История Пугачевского бунта
Больше сорока лет назад на выхолощенной советской эстраде появилась женщина, которая на сцене не просто поет, но живет. Живет так же ярко, как одевается. Советской эстрады давно нет, а нам все еще есть чему поучиться
Миллион, миллион, миллион алых роз», — пою я. Мне 6 лет, я начесала и набрызгала лаком «Прелесть» свои коротко стриженные тонкие русые волосы. «Из окна, из окна видишь ты», — из двух бабушкиных шелковых платков соорудила подобие концертного платья-балахона. «Кто влюблен, кто влюблен, кто влюблен и всерьез», — на веках у меня цветут дефицитнейшие польские синие и зеленые тени. «Свою жизнь для тебя превратил в цветы», — и теперь я медленно вышагиваю по деревянной лестнице со второго дачного этажа на первый, и вместо микрофона у меня в руке — прыгалки.
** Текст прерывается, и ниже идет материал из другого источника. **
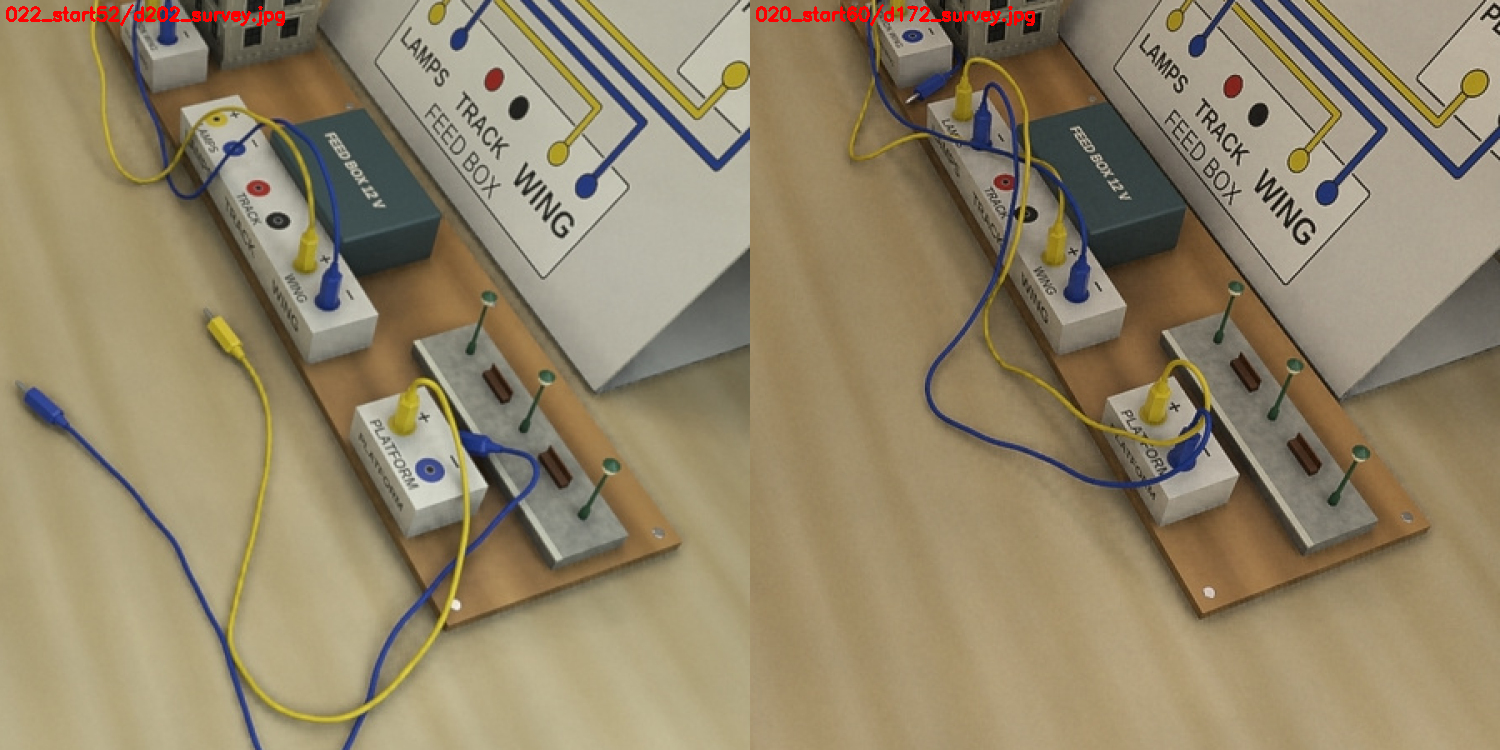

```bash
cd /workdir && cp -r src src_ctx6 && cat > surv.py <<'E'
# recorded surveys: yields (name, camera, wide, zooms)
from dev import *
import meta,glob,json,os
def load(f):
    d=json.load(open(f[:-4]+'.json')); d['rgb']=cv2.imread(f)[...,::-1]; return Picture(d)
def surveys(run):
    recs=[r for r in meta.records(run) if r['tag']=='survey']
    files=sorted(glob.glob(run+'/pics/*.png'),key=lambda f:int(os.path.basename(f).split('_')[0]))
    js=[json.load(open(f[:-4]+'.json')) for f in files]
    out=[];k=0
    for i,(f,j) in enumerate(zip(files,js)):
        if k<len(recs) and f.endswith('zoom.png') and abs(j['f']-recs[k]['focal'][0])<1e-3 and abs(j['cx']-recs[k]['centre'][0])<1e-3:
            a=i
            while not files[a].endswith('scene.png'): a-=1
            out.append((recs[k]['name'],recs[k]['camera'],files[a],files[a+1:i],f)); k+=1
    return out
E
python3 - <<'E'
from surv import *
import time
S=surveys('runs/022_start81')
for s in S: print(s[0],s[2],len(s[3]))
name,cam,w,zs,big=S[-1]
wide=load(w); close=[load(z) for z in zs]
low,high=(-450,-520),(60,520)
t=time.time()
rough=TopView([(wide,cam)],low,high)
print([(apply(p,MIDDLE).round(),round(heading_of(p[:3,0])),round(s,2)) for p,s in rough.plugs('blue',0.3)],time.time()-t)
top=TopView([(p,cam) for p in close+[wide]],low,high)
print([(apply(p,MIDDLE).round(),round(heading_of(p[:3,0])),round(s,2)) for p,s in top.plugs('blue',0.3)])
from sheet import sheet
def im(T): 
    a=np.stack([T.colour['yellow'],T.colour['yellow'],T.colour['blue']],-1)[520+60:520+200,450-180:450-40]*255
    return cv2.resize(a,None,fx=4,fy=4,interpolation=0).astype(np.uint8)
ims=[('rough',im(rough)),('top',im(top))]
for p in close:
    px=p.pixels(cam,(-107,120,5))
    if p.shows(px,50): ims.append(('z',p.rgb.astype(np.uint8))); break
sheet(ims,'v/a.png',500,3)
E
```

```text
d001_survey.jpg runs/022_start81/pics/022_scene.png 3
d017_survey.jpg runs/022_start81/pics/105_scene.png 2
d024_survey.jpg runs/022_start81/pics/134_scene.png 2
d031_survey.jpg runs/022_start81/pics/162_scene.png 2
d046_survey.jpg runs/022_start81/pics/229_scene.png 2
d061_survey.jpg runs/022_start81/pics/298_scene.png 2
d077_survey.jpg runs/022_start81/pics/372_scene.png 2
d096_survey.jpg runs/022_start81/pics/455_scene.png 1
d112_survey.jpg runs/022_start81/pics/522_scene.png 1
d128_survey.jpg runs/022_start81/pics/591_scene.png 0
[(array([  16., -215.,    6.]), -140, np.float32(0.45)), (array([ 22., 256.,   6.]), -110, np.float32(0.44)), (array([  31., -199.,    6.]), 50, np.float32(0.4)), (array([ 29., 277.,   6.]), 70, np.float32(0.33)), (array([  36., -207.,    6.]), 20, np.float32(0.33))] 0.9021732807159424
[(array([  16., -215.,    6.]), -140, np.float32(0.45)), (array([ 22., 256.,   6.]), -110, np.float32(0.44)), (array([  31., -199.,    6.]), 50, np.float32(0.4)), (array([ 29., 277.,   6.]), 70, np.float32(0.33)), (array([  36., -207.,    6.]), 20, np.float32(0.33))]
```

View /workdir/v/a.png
Под лестницей взрывается бешеными аплодисментами моя рассаженная на кухонные табуретки восторженная публика — бабушка и дедушка, молодые, — обоим нет еще и пятидесяти, загорелые и веселые, уставшие за выходной день на дачных грядках до полного изнеможения. «Ну ты хороша, Алла Борисовна!» — сквозь смех говорит дедушка. И я испытываю настоящее, дистиллированное, стопроцентное счастье — и это счастье вместе с рифмами Андрея Вознесенского и мелодией Раймонда Паулса со мной до сих пор.